Hi! That's my first post in Daniweb Forums. If I go wrong in explaining something or violate rules of posting threads, give me assistance.
Two days back, I installed Fedora 18 having KDE Desktop Environment on my Core i3 Computer. It was working smooth and fine. I have Intel HD 2000 Graphics built-in in my computer but , I purchased Asus GTX 460 video card separately and plugged it in. I attached my LCD display to Asus GTX 460. Everything went smooth. The LCD is the size of 19 inches and is showing its max resolution of 1280X1024 without any blurriness. Only thing I want is that Fedora 18 is not detecting my Asus GTX 460 and instead showing that my video card is Gallium; which I do not know what it is. I want Fedora18 to utilize the full resources of my Computer and I might install some Autodesk 3d software in it. So, I want Asus GTX 460 driver but, do not know how to install it and how to get it.
I'm a newbie to Linux and do not have much knowledge of it so, please help me!
Following are the specs of my computer:
Core i3, Inel HD 2000 GPU (Built-in), Intel DH67CL motherboard, 8GB Kingston DDR3 Ram,
Asus GTX 460 video card, 80 GB Hard drive(on which fedora is installed) other than it I also have SUPER DVD.
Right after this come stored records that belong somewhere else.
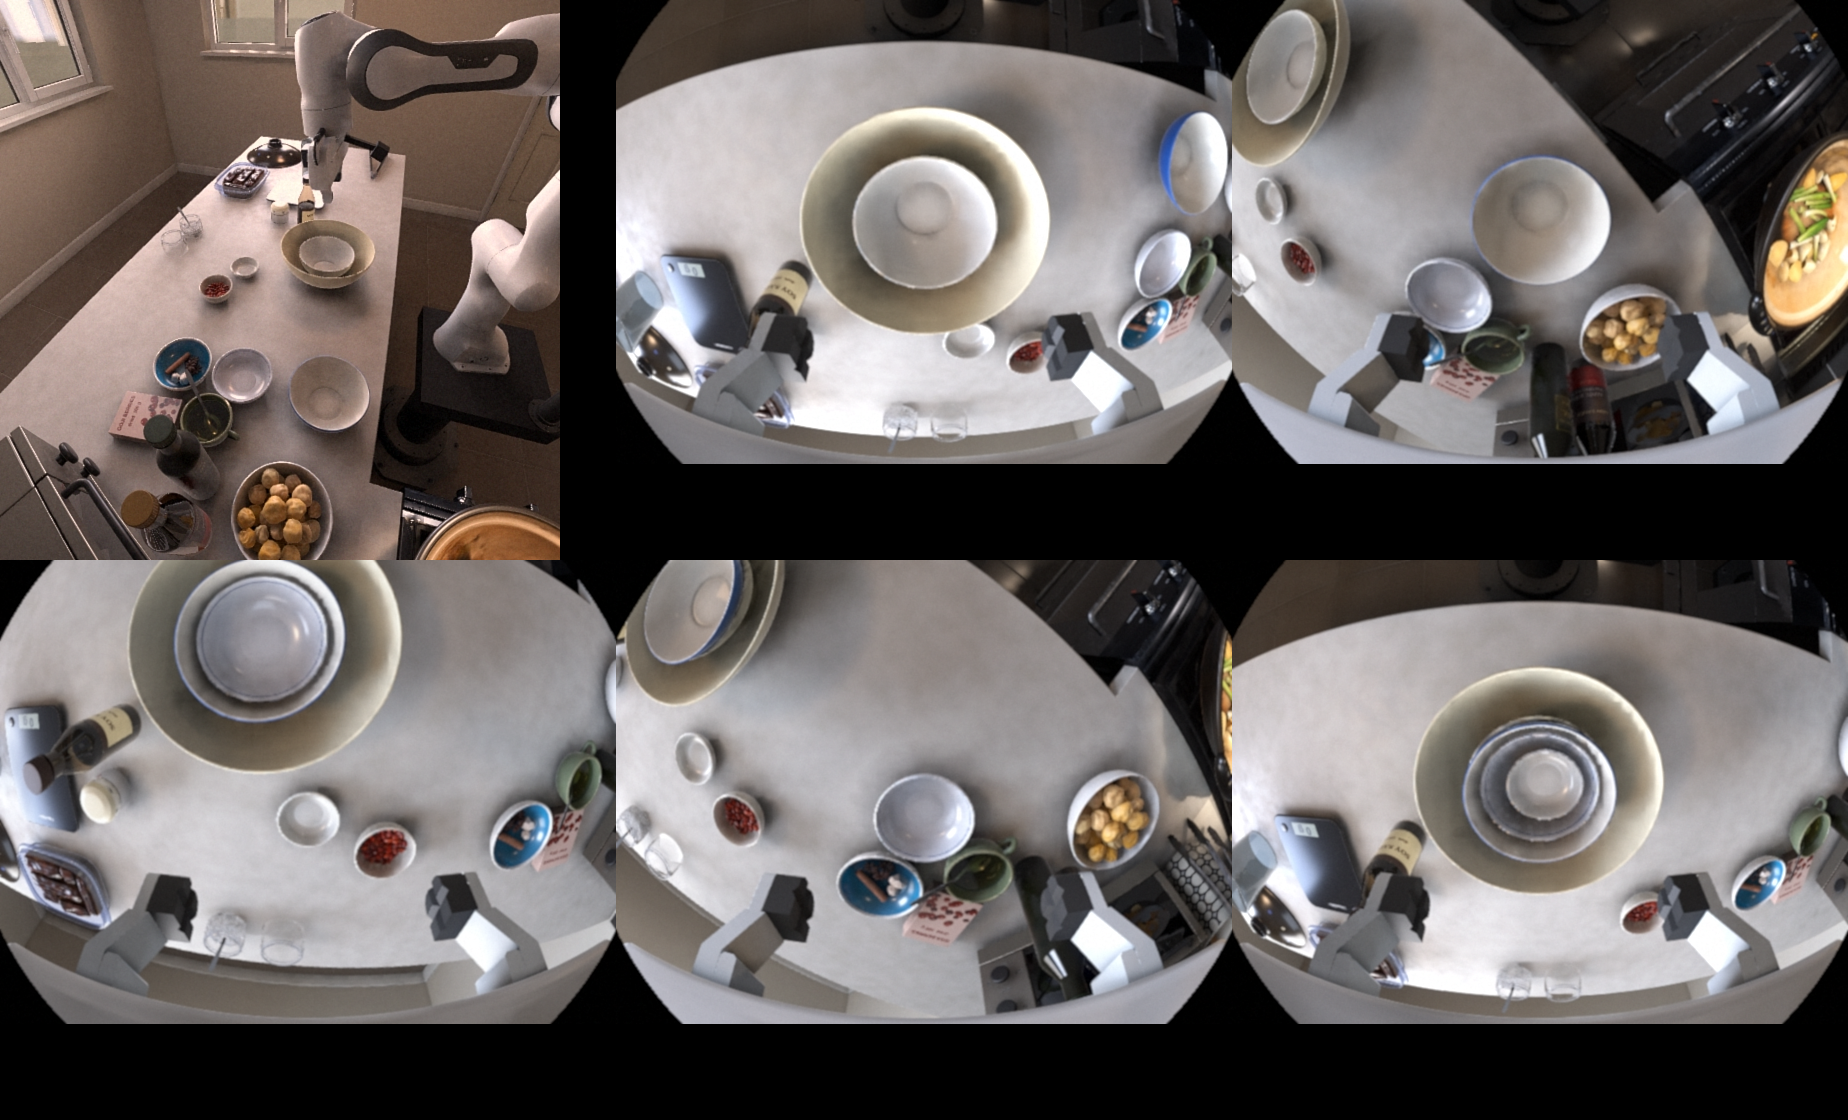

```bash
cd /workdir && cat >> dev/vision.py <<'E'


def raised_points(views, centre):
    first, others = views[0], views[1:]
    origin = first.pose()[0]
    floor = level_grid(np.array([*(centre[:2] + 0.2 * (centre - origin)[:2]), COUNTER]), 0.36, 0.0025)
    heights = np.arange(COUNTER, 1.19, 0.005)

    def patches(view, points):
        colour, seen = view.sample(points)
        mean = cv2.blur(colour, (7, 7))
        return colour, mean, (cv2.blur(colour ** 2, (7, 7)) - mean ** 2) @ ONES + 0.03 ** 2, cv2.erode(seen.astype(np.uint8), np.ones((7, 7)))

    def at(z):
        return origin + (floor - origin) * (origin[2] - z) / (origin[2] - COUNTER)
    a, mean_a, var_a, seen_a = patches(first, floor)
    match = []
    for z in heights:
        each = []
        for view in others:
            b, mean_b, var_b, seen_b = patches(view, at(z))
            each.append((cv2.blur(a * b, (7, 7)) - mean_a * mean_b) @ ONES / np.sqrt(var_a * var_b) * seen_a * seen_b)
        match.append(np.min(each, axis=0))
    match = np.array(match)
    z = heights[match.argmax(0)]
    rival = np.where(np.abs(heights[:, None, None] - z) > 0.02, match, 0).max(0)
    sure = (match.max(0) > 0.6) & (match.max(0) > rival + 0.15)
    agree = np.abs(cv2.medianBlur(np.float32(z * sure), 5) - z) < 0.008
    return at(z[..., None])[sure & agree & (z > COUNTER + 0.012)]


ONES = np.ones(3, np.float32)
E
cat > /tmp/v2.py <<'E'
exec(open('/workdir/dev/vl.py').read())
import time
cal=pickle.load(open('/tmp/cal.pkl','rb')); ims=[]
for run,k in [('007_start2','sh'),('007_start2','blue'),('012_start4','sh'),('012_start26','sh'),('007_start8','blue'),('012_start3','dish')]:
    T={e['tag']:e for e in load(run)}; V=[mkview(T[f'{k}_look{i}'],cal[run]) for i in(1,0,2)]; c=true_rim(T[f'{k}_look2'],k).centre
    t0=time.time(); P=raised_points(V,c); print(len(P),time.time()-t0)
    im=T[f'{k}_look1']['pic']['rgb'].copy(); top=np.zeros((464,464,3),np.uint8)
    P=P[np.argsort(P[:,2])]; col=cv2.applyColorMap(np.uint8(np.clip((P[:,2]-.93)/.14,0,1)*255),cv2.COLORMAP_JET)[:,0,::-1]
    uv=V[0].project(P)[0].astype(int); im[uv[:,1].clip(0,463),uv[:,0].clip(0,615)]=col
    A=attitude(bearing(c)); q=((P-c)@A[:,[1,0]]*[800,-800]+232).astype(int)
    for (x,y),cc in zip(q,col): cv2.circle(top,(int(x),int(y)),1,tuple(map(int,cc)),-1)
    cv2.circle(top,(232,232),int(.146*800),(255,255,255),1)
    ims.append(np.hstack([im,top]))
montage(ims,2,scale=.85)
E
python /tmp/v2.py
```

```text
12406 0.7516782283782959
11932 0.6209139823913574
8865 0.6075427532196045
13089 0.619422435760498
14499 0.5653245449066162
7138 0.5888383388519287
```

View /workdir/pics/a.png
I think Gallium refers to this:
https://en.wikipedia.org/wiki/Gallium3D

Perhaps the system information is reporting the driver in use rather than the model name of the card! I don't know if there are any proprietary drivers available for that particular card in Linux (probably not if you can't find any), but the free/open source drivers currently in use on your machine should fully support it.

Personally I don't think there's a problem. Your new card should be able to handle any 3D CAD/CAM type software you throw at it! If you want to be sure, you could perhaps try finding some benchmarking software to test the card in Fedora. Or just install whatever program you want it to run and see how it performs. I think it'll be fine!

Thankyou for all your help. JasonHippy I liked your answer. Mat199x also posted well. JasonHippy I think you are much more right and I will probably find some benchmarking software test for fedora 18.